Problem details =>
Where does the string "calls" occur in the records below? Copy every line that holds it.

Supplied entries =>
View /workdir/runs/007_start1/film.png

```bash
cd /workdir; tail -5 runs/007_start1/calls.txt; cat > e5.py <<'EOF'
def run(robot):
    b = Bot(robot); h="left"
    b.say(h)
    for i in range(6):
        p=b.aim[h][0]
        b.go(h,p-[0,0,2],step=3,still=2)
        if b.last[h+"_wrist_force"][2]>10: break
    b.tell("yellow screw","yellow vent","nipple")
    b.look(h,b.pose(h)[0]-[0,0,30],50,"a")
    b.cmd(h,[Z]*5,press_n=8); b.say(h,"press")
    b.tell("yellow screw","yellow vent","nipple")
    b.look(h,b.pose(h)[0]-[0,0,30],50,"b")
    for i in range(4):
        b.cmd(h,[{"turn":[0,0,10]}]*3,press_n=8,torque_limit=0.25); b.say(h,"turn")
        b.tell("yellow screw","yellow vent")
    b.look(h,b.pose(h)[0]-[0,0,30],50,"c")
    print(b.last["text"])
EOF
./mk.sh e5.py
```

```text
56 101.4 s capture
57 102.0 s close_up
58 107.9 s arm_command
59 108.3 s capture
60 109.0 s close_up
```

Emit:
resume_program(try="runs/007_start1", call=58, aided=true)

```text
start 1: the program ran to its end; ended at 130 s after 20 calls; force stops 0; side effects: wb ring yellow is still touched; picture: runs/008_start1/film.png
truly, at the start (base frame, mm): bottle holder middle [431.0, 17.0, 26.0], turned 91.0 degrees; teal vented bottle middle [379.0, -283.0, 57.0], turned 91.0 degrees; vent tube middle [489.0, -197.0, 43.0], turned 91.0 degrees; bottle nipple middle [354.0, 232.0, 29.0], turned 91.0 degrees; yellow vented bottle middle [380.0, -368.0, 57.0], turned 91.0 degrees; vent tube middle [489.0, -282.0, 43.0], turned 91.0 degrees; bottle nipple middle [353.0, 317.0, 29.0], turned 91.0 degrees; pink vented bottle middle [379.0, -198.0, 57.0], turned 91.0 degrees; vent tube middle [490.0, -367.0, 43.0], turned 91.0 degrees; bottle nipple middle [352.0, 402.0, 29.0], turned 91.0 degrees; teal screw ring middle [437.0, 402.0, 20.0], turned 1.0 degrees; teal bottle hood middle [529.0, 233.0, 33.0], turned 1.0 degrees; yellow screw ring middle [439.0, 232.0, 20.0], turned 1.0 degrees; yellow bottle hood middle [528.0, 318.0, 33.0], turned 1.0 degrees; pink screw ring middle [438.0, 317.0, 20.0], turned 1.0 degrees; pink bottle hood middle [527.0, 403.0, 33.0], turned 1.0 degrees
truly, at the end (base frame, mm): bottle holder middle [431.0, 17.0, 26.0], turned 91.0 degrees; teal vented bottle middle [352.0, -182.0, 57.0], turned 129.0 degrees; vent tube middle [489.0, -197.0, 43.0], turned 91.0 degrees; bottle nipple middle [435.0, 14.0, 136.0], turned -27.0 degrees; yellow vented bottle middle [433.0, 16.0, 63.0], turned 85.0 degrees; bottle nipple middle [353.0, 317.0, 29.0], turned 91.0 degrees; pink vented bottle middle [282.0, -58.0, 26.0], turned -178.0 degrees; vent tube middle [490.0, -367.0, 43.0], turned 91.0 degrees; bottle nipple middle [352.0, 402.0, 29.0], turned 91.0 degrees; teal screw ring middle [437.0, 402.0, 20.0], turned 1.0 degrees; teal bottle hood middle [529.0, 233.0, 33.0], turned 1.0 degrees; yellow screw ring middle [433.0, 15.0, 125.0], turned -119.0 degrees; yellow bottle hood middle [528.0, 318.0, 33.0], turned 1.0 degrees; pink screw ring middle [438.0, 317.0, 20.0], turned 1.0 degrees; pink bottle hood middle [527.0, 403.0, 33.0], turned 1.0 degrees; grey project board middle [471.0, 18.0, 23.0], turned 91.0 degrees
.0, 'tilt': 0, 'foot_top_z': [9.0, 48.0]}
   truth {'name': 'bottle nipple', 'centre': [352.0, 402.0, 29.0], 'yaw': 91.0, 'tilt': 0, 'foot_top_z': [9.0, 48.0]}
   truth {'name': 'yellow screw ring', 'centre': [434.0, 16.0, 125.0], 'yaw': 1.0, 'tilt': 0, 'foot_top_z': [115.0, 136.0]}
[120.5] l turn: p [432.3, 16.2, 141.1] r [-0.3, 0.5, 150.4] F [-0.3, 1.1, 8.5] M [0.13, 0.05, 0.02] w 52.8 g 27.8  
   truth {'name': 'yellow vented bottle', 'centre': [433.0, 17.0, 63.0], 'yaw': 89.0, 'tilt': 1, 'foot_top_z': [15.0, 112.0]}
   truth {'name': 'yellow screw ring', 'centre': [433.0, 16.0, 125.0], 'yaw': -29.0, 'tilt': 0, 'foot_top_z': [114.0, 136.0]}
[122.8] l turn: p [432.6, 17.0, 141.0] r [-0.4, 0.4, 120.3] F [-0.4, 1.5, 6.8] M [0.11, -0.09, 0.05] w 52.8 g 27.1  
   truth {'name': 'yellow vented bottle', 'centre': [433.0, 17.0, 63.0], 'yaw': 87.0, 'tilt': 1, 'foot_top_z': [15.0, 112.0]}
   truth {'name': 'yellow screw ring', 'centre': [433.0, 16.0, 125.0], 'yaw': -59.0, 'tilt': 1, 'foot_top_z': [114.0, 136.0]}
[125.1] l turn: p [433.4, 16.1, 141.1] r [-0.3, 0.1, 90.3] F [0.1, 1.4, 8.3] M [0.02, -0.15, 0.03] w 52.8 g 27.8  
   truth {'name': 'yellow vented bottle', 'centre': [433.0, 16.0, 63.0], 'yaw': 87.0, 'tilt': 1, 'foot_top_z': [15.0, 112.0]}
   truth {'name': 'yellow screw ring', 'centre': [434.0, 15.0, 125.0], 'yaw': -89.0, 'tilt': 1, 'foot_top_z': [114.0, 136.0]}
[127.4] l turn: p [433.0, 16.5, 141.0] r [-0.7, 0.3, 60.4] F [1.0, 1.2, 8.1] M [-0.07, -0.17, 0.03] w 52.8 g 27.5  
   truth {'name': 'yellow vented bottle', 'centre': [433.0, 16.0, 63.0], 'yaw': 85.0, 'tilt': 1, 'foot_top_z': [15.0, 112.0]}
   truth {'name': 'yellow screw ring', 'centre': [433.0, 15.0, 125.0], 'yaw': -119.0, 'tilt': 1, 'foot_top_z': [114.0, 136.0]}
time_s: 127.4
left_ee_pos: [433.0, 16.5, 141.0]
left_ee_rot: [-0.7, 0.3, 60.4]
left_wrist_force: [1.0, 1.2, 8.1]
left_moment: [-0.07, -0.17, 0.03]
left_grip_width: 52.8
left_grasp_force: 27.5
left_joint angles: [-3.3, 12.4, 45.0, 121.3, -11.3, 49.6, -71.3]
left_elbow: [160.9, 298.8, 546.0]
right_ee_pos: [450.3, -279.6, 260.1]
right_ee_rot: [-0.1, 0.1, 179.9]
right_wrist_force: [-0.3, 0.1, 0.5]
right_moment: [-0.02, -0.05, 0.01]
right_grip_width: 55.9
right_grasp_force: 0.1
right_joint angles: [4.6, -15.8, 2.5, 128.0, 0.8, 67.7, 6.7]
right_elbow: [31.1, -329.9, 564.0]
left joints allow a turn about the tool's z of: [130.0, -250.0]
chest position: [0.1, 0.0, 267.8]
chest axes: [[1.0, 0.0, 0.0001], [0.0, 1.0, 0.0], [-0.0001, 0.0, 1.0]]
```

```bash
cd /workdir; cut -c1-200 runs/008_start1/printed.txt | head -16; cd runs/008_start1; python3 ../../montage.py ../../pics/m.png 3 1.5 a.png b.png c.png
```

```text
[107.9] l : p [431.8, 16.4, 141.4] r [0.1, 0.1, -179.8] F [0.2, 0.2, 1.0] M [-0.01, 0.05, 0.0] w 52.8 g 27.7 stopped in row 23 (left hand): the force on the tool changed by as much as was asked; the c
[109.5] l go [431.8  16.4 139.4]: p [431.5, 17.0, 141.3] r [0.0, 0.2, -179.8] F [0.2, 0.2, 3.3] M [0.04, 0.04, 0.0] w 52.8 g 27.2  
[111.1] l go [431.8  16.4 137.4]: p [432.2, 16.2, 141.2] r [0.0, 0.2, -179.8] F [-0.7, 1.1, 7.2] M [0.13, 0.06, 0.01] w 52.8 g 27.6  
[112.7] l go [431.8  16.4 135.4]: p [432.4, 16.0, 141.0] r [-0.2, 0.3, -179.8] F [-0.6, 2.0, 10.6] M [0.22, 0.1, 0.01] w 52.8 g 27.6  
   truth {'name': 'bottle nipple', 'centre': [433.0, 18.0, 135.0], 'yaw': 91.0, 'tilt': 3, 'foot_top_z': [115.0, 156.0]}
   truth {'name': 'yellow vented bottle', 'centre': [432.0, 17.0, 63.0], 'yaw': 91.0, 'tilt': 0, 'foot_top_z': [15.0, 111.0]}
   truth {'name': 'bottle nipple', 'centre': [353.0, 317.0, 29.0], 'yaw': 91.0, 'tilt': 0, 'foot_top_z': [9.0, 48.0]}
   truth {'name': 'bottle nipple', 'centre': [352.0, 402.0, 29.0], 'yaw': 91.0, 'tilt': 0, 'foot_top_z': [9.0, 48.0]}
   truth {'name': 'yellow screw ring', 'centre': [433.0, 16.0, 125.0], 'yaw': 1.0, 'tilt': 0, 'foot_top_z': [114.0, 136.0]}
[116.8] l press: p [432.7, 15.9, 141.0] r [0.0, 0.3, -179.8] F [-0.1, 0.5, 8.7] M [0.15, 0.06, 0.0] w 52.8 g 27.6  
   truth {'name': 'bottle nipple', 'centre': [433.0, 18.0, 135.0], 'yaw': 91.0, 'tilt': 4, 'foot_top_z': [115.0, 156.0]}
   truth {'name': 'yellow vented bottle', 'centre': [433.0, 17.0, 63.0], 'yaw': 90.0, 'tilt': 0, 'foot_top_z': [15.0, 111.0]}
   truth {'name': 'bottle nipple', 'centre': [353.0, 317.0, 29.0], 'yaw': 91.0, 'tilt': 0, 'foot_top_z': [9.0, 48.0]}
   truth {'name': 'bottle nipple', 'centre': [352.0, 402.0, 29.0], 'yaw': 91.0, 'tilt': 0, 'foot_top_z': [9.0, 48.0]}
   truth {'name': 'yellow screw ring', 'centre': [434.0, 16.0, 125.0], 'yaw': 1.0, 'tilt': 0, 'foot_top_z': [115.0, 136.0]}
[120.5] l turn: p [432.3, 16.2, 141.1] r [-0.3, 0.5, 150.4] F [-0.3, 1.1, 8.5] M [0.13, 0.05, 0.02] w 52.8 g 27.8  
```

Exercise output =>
cd /workdir; tail -5 runs/007_start1/calls.txt; cat > e5.py <<'EOF'
start 1: the program ran to its end; ended at 130 s after 20 calls; force stops 0; side effects: wb ring yellow is still touched; picture: runs/008_start1/film.png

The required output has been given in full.